Racial Self-Classification, Group Consciousness, and Public Employment Representation
Diogo Baerlocher and
Rodrigo Schneider
No 2025-04, Working Papers from University of South Florida, Department of Economics
Abstract:
This paper examines how racial self-classification among elected officials influences public sector hiring in Brazil. We focus on misaligned white candidates - those who self-identify as white but are unlikely to be classified as such by facial classification algorithms - and exploit close electoral races for municipal councils using a regression discontinuity design. Narrow victories by these candidates reduce the share of nonwhite hires in municipal legislative offices by approximately 20% relative to the average. The effect appears in the public sector but not in the private sector, and is more pronounced among temporary workers, over whom elected officials have greater hiring discretion.
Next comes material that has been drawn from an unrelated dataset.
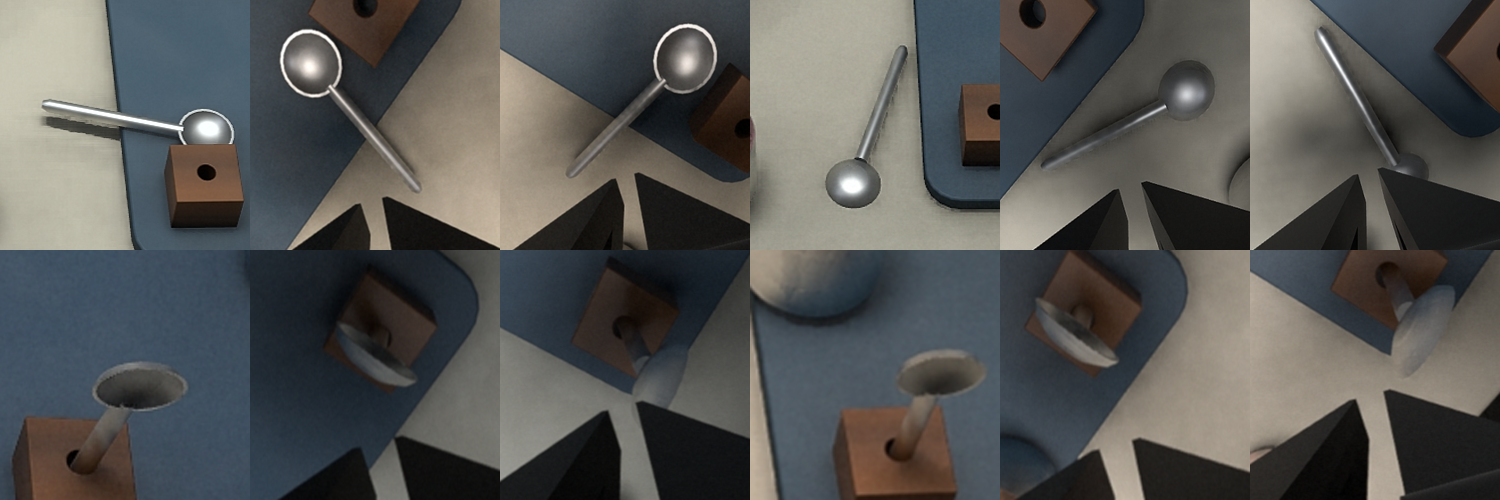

A decomposition by counterfactual type suggests the effect is driven by differences among white-identified candidates rather than by the displacement of nonwhite officeholders. Our findings are robust to propensity score matching, an ex ante candidate selection strategy that addresses order-statistics bias in multi-member elections, and a range of alternative specifications.
Keywords: Racial classification; Political representation; Phenotypic discrimination; Public employment (search for similar items in EconPapers)
JEL-codes: D63 H83 J15 (search for similar items in EconPapers)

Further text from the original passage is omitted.